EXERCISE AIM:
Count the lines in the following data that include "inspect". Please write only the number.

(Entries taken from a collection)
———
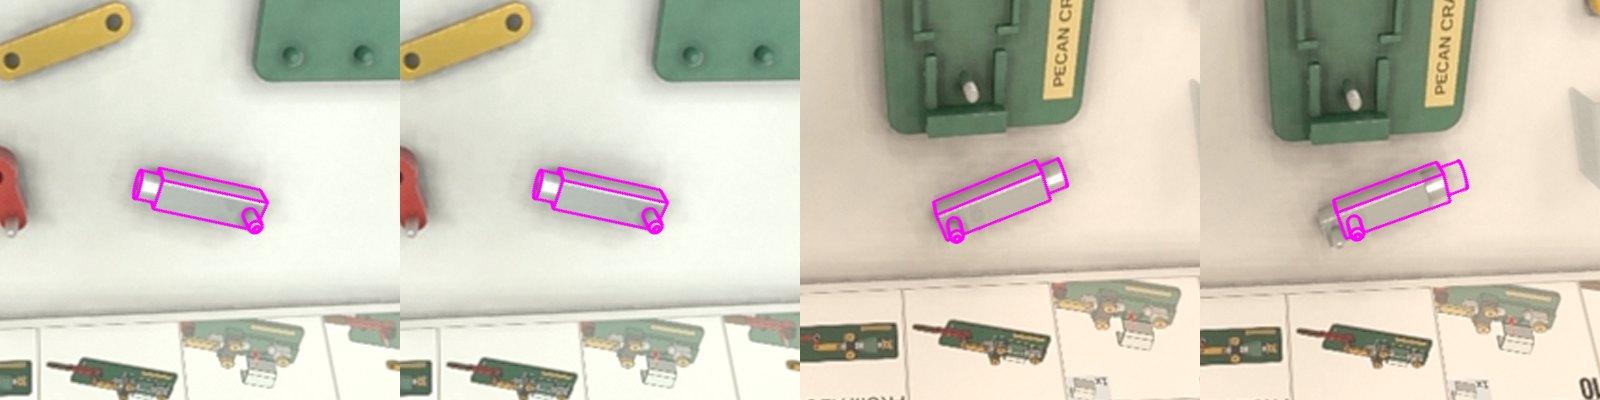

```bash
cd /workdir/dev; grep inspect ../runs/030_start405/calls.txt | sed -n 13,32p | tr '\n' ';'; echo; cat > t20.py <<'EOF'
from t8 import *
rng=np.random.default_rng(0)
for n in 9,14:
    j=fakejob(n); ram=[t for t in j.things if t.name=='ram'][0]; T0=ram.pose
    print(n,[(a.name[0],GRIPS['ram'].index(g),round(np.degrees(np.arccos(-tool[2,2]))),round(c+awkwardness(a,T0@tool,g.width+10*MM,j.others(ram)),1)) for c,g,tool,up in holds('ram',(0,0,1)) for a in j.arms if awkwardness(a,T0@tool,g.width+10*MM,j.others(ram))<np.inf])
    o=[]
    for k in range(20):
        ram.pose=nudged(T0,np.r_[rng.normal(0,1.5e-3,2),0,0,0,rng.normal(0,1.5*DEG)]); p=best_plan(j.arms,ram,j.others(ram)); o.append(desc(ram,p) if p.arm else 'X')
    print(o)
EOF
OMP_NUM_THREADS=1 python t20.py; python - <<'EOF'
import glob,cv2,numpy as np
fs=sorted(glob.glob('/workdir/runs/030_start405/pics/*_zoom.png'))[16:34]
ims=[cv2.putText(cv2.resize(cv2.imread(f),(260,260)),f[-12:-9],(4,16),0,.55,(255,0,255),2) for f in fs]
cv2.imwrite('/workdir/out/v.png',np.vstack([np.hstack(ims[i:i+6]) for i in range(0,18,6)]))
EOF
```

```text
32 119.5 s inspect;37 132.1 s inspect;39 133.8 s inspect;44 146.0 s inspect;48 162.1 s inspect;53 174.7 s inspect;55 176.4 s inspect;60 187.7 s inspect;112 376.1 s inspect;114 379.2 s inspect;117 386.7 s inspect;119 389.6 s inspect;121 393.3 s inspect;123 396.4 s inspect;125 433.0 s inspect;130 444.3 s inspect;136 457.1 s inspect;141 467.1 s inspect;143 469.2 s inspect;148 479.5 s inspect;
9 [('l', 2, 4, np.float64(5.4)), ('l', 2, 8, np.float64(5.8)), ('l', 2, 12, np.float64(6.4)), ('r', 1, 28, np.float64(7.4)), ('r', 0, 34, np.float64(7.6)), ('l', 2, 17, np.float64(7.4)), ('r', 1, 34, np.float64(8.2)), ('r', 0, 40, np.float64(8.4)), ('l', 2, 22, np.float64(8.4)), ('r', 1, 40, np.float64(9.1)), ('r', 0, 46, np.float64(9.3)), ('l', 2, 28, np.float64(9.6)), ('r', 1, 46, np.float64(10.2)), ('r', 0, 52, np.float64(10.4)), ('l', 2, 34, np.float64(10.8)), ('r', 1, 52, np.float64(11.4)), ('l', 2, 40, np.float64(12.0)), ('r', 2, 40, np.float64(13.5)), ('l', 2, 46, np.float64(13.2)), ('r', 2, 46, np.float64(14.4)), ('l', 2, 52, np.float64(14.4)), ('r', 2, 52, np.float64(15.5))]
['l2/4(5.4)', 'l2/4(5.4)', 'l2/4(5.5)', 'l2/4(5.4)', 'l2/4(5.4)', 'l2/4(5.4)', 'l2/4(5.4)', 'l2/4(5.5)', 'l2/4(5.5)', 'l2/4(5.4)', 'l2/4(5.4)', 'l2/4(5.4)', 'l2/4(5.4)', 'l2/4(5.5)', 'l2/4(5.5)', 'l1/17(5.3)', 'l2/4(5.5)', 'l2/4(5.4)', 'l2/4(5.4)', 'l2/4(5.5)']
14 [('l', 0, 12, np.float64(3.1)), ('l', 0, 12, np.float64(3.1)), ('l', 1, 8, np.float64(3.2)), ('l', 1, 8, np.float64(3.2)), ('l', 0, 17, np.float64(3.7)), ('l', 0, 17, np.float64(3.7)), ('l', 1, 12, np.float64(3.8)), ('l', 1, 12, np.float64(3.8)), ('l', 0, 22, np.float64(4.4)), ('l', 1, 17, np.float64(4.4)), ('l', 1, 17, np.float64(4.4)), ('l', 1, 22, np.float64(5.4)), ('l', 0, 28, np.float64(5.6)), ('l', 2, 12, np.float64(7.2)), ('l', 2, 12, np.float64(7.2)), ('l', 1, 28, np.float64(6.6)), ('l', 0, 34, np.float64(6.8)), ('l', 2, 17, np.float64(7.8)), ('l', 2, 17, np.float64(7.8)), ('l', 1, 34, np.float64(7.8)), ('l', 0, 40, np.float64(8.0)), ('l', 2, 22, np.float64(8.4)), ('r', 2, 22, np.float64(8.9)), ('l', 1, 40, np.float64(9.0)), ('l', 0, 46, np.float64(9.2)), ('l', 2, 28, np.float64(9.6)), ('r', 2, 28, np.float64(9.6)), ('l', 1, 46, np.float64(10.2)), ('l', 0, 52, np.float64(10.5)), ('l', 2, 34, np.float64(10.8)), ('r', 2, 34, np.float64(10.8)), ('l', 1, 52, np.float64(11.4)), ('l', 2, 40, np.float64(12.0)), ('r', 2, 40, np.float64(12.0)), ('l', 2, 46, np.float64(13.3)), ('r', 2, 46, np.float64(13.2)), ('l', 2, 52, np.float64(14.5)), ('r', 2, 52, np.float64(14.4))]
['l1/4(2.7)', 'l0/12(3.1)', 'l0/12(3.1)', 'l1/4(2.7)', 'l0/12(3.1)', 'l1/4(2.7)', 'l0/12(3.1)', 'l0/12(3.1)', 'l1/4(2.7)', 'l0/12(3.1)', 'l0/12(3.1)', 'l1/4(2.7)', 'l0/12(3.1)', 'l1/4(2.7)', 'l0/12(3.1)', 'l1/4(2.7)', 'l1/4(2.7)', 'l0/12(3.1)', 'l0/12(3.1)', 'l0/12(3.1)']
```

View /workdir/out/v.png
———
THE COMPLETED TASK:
2